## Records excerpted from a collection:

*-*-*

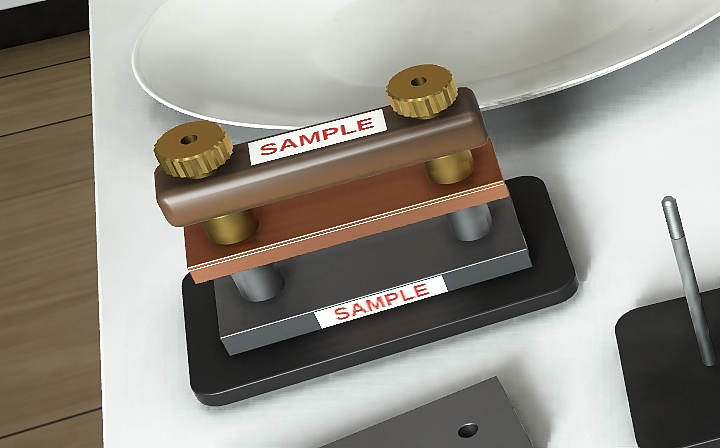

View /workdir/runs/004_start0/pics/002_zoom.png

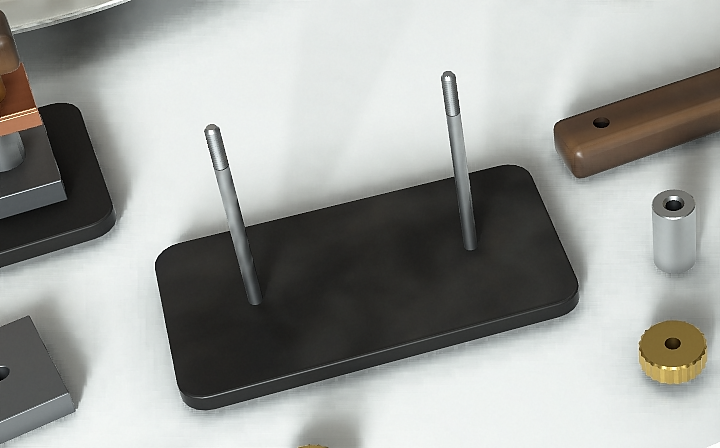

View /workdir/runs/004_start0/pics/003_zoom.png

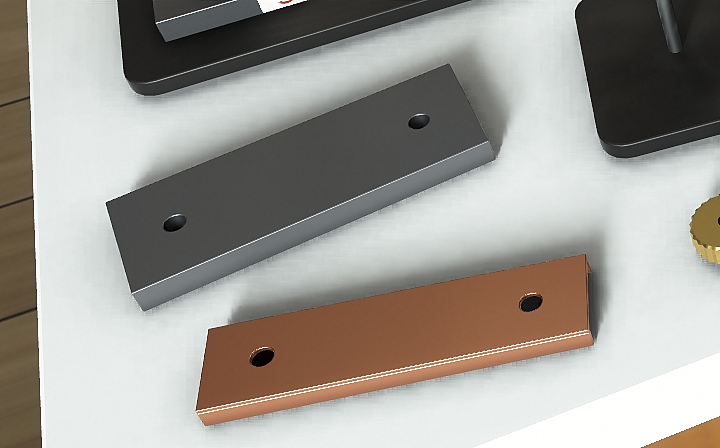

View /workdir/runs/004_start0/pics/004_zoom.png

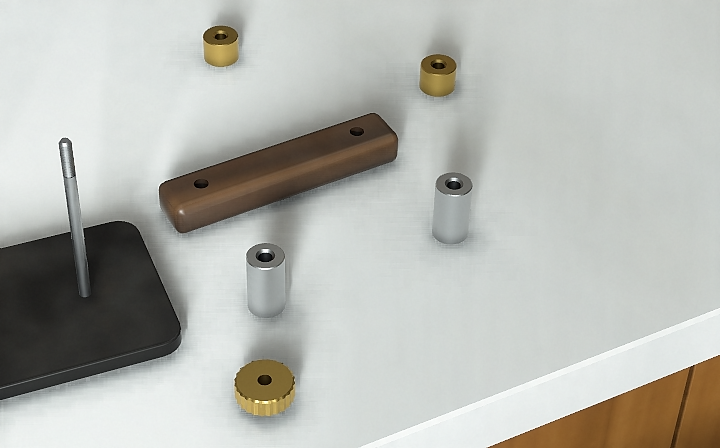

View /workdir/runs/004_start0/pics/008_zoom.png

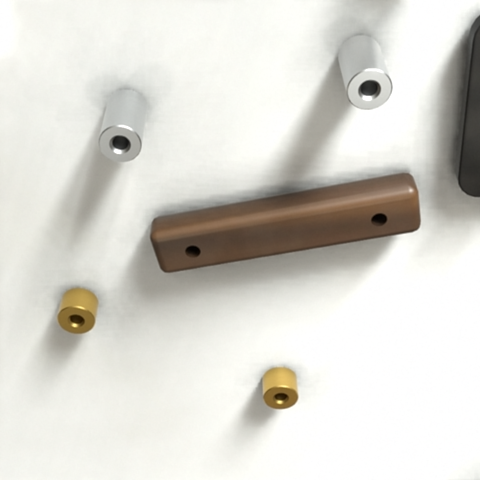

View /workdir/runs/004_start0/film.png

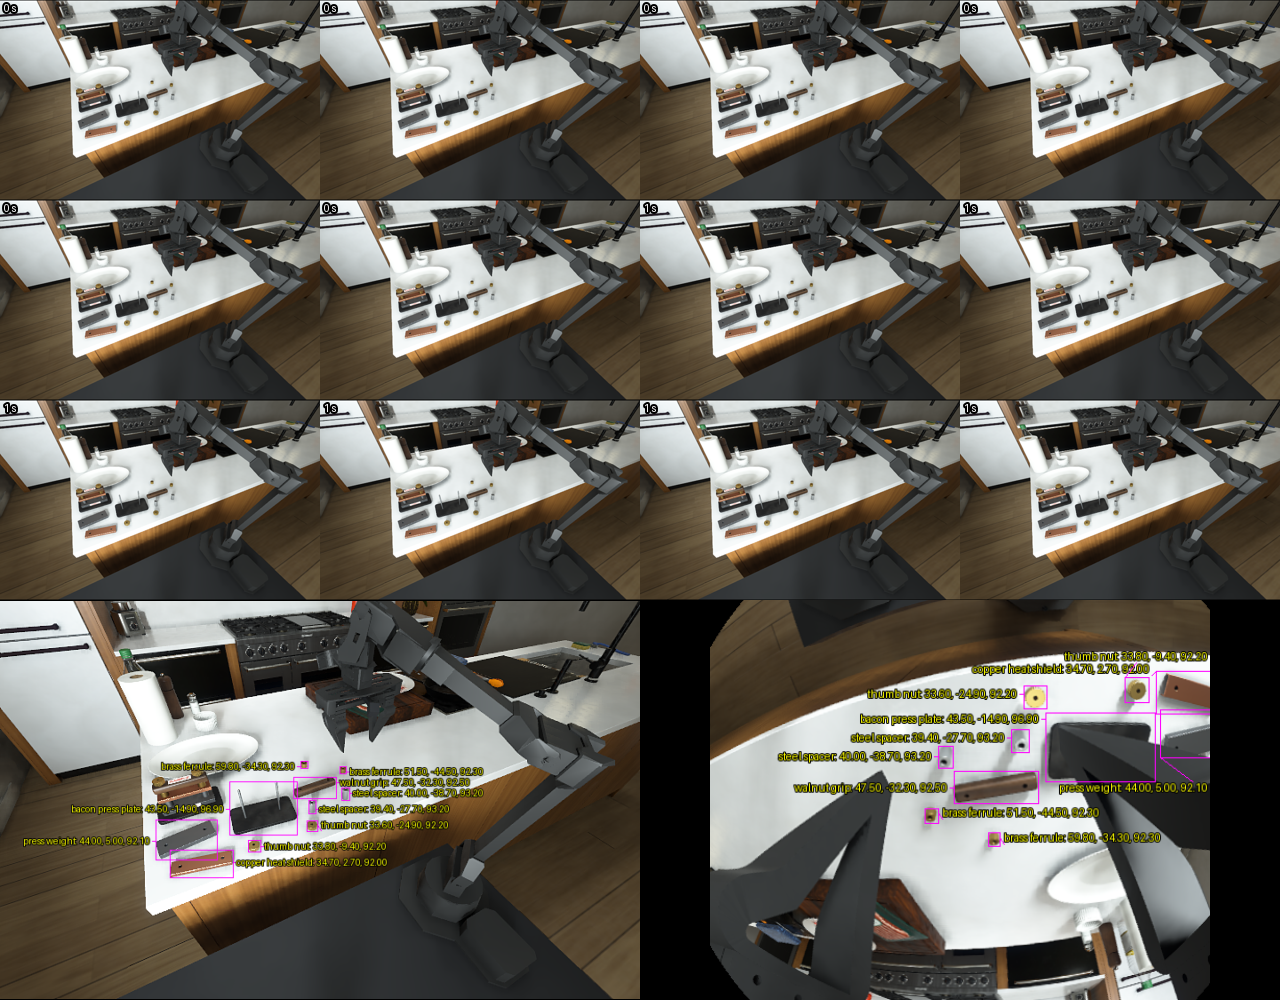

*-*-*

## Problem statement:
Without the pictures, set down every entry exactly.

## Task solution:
View /workdir/runs/004_start0/pics/002_zoom.png


View /workdir/runs/004_start0/pics/003_zoom.png


View /workdir/runs/004_start0/pics/004_zoom.png


View /workdir/runs/004_start0/pics/008_zoom.png


View /workdir/runs/004_start0/film.png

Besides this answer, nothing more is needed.